Wie haben die österreichischen Gerichte, insbesondere der Verwaltungsgerichtshof (VwGH) und das Bundesverwaltungsgericht (BVwG), auf das EuGH-Urteil reagiert? Welche konkreten Leitlinien oder Anpassungen wurden infolgedessen für die Asylverfahren formuliert?
In den beiden Anlassfällen, in welchen der VwGH dem EuGH zwei Fragen zur Vorabentscheidung vorgelegt hatte, sowie in weiteren ähnlichen Fällen wurden die Verfahren ausgesetzt, d.h., mit der Entscheidung bis zur Erlassung des Urteils des EuGH zugewartet.
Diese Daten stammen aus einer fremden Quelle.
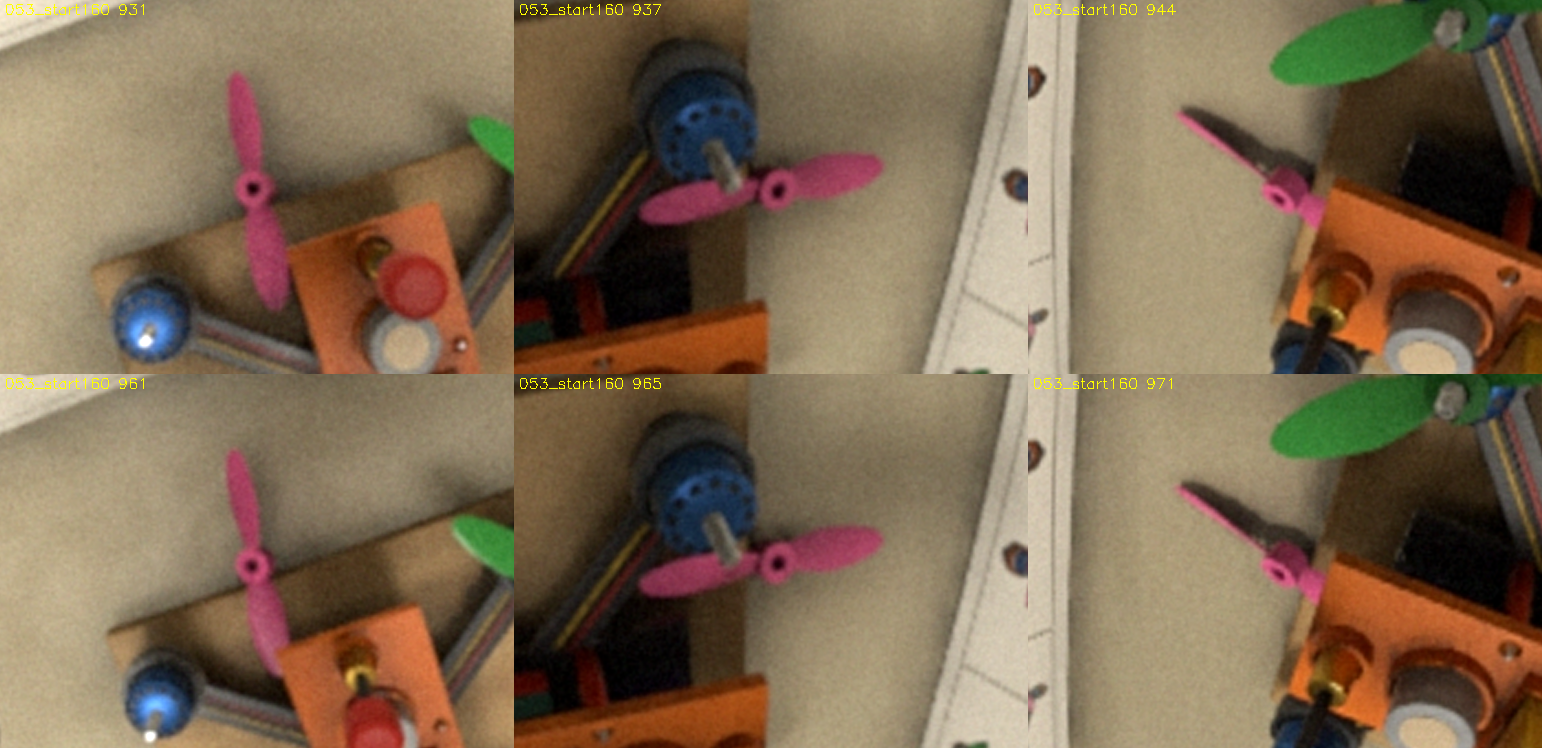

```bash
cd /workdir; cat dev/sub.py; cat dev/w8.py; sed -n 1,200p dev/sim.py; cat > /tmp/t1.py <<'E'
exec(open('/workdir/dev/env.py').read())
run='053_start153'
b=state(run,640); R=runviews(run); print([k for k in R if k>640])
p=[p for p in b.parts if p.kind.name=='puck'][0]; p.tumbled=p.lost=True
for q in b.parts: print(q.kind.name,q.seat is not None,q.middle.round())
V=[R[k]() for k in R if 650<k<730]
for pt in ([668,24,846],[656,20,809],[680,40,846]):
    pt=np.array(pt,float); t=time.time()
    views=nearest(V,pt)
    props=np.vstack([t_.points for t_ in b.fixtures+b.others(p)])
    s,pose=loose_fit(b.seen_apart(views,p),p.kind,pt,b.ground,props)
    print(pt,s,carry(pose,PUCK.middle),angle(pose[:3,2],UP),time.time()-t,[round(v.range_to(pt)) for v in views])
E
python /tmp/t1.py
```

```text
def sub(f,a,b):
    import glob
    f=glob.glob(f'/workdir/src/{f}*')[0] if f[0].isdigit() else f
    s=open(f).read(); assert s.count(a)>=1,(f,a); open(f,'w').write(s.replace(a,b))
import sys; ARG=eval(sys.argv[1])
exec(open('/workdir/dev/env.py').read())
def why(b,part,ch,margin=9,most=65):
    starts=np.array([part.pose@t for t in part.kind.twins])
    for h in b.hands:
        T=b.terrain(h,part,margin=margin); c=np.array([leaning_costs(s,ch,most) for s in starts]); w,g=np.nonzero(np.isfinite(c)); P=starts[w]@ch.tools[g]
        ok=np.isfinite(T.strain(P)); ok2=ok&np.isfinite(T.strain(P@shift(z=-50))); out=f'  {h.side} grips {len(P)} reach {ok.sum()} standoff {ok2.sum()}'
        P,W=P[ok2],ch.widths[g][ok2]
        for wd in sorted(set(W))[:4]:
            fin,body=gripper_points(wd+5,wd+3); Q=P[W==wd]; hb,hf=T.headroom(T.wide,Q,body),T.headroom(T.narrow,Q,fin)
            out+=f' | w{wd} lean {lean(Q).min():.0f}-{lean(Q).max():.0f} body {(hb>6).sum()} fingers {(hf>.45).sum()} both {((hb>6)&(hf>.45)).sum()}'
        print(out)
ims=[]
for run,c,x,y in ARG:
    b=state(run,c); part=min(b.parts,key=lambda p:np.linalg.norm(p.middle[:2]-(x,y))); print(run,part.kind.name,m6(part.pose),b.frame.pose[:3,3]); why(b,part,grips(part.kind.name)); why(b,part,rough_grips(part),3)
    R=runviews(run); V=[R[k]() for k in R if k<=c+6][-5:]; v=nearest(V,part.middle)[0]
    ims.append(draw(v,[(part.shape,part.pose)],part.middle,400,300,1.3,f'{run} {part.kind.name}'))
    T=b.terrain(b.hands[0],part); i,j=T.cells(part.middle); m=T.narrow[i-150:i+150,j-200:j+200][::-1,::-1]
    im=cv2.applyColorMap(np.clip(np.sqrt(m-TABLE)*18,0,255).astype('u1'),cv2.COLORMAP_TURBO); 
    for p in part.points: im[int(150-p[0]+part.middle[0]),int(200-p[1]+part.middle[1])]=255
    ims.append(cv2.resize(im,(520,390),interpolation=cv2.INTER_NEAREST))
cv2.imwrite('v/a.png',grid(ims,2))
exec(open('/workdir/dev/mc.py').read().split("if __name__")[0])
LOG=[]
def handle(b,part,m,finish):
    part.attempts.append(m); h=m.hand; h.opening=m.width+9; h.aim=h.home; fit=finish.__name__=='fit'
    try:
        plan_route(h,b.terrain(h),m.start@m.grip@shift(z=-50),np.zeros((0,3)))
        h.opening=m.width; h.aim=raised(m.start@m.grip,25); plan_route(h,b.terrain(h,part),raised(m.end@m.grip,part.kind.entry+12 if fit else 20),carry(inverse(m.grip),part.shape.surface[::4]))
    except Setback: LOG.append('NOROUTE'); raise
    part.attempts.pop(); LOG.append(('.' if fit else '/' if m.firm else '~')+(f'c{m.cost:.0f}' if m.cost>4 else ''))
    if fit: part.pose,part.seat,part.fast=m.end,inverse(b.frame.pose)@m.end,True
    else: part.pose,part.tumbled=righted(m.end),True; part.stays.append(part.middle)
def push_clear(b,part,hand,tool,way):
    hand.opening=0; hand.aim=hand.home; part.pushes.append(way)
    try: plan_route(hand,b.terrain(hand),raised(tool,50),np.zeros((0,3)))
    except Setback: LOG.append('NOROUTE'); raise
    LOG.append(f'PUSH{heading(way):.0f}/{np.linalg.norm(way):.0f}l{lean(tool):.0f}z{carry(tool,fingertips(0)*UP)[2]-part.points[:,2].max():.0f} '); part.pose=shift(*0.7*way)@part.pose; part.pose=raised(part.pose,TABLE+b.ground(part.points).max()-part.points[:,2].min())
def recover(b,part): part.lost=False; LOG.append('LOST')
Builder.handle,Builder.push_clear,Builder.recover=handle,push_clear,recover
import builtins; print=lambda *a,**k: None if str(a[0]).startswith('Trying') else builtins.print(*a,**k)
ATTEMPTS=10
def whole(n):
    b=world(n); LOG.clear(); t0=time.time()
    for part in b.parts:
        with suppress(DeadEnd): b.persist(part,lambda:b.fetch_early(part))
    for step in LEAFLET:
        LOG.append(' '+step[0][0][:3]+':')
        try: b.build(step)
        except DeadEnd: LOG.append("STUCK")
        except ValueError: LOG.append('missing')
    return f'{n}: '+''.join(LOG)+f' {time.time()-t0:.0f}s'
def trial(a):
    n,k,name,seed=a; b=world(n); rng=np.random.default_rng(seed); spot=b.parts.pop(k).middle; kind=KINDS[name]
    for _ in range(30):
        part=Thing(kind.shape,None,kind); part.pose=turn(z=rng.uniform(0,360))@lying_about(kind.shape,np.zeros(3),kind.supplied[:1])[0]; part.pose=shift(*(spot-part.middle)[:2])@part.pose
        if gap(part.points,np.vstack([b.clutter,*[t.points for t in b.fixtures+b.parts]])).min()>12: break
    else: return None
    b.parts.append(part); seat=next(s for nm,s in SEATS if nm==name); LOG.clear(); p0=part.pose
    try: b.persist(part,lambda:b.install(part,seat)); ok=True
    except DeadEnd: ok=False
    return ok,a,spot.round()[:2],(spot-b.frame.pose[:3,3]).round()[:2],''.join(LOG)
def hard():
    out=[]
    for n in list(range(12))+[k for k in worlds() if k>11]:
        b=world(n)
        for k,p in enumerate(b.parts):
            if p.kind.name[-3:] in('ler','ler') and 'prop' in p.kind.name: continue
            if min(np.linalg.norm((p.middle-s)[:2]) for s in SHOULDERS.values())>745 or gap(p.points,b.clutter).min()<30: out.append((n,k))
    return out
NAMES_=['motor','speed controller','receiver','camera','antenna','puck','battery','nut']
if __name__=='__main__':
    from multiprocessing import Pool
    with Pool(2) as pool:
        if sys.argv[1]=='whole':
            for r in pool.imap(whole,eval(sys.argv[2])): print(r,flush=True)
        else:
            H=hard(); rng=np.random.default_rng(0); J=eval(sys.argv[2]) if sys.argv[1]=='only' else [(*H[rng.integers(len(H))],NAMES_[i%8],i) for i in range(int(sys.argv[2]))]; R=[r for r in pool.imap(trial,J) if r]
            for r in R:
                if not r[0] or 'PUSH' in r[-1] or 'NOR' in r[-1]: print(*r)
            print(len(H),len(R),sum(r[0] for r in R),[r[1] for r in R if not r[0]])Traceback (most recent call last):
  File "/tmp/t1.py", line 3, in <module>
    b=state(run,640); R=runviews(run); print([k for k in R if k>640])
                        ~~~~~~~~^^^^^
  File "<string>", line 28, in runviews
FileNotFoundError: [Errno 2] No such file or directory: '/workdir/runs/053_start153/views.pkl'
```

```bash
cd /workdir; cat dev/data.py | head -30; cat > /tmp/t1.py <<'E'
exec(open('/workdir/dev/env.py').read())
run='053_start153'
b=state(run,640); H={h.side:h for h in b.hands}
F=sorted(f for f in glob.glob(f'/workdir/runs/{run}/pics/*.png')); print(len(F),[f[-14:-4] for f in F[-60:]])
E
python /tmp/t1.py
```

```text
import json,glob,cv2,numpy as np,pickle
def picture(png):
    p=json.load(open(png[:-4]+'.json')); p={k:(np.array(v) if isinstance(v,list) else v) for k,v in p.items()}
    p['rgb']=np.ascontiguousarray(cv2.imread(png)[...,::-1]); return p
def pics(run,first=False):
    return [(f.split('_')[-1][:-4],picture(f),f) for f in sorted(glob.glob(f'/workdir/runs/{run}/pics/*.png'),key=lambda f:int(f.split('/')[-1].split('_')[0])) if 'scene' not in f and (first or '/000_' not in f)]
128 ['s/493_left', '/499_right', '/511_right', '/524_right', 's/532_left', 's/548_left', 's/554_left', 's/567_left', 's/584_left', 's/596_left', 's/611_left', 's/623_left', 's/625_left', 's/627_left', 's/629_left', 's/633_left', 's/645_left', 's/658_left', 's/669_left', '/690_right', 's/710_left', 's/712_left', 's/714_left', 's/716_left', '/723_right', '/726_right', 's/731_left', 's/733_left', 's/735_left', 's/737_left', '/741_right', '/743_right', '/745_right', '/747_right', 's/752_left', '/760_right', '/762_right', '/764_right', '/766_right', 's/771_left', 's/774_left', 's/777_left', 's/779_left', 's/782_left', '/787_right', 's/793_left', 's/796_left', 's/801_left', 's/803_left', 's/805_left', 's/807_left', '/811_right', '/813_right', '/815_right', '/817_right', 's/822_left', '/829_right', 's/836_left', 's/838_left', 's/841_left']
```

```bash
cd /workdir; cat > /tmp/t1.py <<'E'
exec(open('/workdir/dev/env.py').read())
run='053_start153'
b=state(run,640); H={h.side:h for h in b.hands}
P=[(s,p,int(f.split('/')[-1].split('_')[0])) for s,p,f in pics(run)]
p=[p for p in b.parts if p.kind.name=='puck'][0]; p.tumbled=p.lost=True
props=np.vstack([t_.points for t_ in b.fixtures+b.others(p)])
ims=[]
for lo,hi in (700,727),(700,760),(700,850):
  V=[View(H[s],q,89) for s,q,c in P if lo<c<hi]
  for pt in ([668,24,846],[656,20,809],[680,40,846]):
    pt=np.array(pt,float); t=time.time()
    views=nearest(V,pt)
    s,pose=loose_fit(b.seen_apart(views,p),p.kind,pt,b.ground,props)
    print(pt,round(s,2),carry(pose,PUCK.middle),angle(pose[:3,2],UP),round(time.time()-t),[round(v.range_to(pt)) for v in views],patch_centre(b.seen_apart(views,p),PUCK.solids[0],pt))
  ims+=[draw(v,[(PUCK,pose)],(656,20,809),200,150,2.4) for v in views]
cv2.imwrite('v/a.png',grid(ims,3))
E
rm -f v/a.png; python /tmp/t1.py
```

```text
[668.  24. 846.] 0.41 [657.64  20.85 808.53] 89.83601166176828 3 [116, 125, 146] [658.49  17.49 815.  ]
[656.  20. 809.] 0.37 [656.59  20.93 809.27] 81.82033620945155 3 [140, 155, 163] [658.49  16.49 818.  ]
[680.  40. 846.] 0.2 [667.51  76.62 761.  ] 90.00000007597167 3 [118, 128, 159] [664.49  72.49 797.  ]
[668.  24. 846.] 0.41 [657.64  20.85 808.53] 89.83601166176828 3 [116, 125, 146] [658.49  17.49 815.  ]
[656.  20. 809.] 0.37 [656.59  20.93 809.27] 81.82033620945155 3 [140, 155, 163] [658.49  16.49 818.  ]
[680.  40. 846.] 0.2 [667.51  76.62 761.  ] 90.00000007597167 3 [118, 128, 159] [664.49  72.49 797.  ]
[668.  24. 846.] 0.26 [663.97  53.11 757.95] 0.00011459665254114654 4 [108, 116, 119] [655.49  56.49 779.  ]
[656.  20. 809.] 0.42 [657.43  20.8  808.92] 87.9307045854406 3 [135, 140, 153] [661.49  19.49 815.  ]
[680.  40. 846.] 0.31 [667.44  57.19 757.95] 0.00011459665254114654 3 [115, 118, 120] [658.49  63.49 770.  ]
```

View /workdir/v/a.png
Nach Erlassung dieses Urteils hob der VwGH die in den beiden Anlass- sowie in weiteren Fällen bei ihm angefochtenen Erkenntnisse des BVwG auf, weshalb das BVwG jeweils eine neue Entscheidung zu treffen hatte. Dies führte – jedenfalls in den mir bekannten Fällen – bisher ohne weitere Prüfung oder Verhandlung zur Zuerkennung des Status der Asylberechtigten. Der VwGH hat in den beiden Anlassfällen insbesondere klargestellt: „Es ist nicht erforderlich zu prüfen, ob die Asylwerberin eine ‚verinnerlichte westliche Orientierung‘ aufweist, weil es angesichts dessen, dass im Herkunftsstaat eine Situation gegeben ist, die in ihrer Gesamtheit Frauen zwingt, dort ein Leben führen zu müssen, das mit der Menschenwürde unvereinbar ist, darauf nicht ankommt.“
In Reaktion auf das Urteil wurde vielfach die Sorge geäußert, das Urteil könnte dazu führen, dass Österreich letztlich alle verfolgten und entrechteten frauen aufnehmen muss. Schlagwörter der Debatte waren Verlust der Steuerung von Migration und Überforderung der Aufnahme Gesellschaften. das Urteil gehe zu weit. halten sie diese Aussicht für realistisch, die sorge für berechtigt?
Ich halte diese Szenarien für konstruiert. Im Diskurs nach Erlassung des Urteils des EuGH kamen alle möglichen „Expert*innen“ zu Wort, aber keine betroffene Frau und auch nicht meine Kollegin und ich, die sie im Verfahren vor dem EuGH vertreten hatten. Nicht die existenzielle Bedrohung von Frauen wurde als bedenklich bezeichnet, sondern deren Schutz. Ich halte das für unwürdig. Mitten im sicheren und reichen Europa den gefährdetsten Frauen der Welt ihren Schutzanspruch und ihr Recht auf Familienleben verwehren zu wollen, um rechten Wähler*innen zu gefallen, ist schäbig und zeigt einmal mehr, dass das von so vielen politischen Entscheidungsträger*innen behauptete Anliegen des Schutzes von Frauen und Kindern völlig unglaubwürdig ist.
Frauen hatten aufgrund ihres verfassungsgesetzlich gewährleisteten Rechts auf Achtung ihres Familienlebens schon bisher die Möglichkeit, nach der Zuerkennung von Schutz – der betreffend Afghanistan in der einen oder anderen Form ohnehin wahrscheinlich war – ihren Ehemann und ihre Kinder nach Österreich zu holen und sie damit in Sicherheit zu bringen. Die Vorstellung, dass nun alle Frauen aus Afghanistan, die dort nicht einmal alleine außer Haus gehen dürfen, plötzlich selbständig die gefährliche Flucht nach Europa antreten, ist realitätsfremd. Das war schon vor dem Urteil des EuGH so und wird es – bedauerlicherweise – auch danach sein. Den meisten Frauen ist es schlicht nicht möglich, Afghanistan zu verlassen.